Burkholder told commissioners any projects in the 2024-25 budget are either standalone projects or represent “small bites” toward larger projects that would deliver value on their own and don’t commit the DDA to anything beyond next year. When Commissioner Heather Shaw said she disagreed with certain spending categories in the budget, like snowmelt installation, Shamroe pointed out that individual projects come back to commissioners for approval before going forward, providing another layer of checks-and-balances. “Budgets are not just passed in a vacuum and then checks written and we see everybody in a year,” Shamroe said. Trible-Laucht told commissioners they couldn’t amend the DDA budget on a line-item basis but rather approve it up or down.
Several commissioners expressed concern about the implications of not passing a DDA budget. “It feels like we’re undermining the purpose of the DDA board and looking to micromanage it,” Mayor Pro Tem Mark Wilson said. Commissioner Mi Stanley said she believed commissioners weren’t applying the same level of scrutiny to the Traverse City Light & Power budget as the DDA budget, “even though one is a public utility and one is the heart and soul of our community and our economic center.” Added Stanley: “I don’t think it’s very likely that we wouldn’t pass a TCLP budget. I do think that we’re going beyond micromanaging to a direct attack on, and a desire to see implode, our DDA. Having lived through the nineties here and what it looked like before we had some of the revitalization, I certainly don’t want to see a return to that.”

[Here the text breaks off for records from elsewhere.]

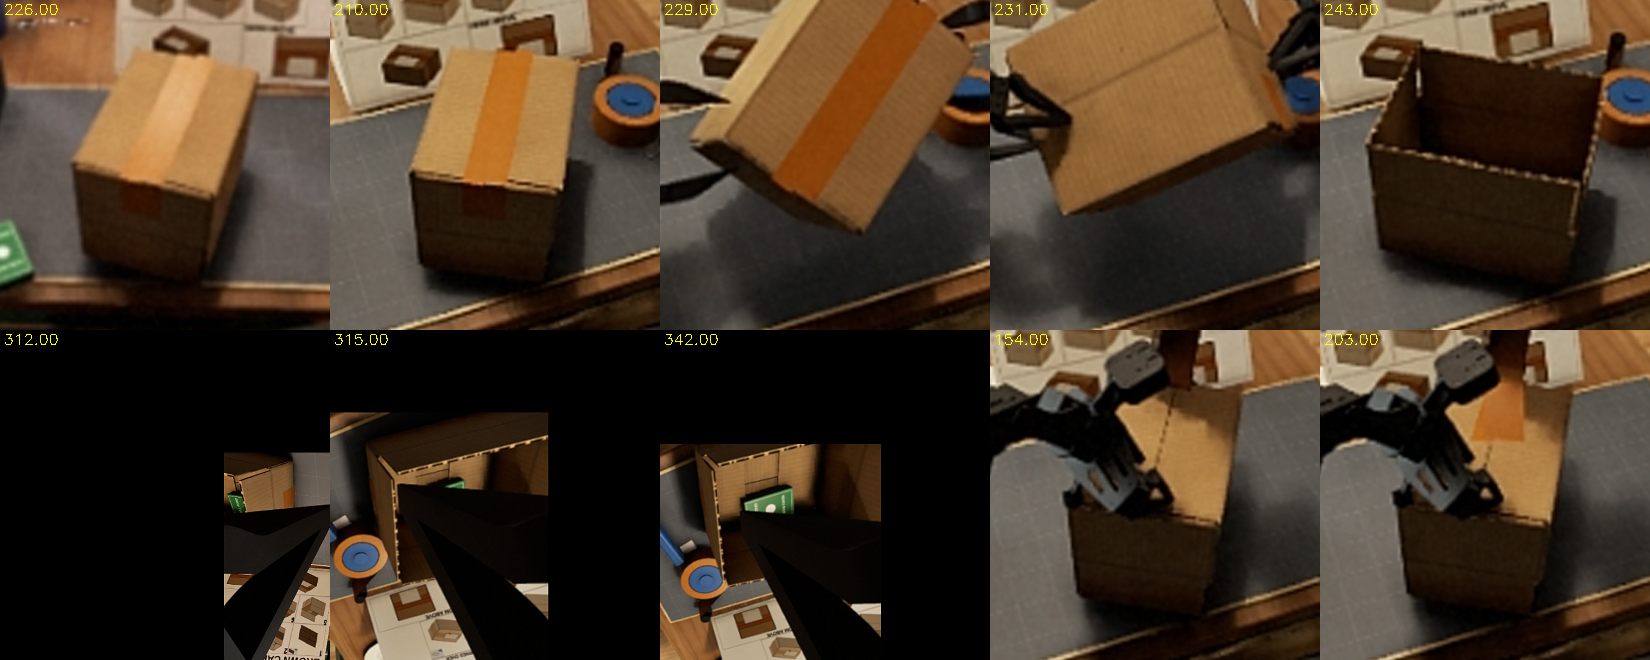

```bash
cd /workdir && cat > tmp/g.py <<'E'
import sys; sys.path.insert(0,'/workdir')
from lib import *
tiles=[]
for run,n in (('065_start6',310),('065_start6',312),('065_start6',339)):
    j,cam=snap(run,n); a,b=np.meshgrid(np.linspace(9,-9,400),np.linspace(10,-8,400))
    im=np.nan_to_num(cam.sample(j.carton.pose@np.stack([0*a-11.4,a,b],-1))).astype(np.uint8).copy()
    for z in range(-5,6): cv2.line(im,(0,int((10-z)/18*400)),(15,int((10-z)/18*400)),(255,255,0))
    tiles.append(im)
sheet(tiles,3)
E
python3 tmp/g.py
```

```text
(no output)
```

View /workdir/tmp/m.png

DDA leaders expressed hope to The Ticker that the city and DDA will find a solution to the budget showdown. “I have full confidence that we can collectively come together to approve the DDA budget and move forward to address the immediate needs of this summer, as well as the ongoing and future projects and initiatives that help make downtown a functional and dynamic center for business and economic development and contribute to our unique sense-of-place,” Burkholder said in an emailed statement. DDA Board Chair Gabe Schneider says his board “has spent a lot of time working with the city and city commission to make sure our priorities and objectives are aligned,” and that it’s important to separate discussions about the long-term future of TIF from an annual budget focused only on the next year. “I’d ask that people consider this budget for what it is, which is investing in downtown in the year ahead,” he says.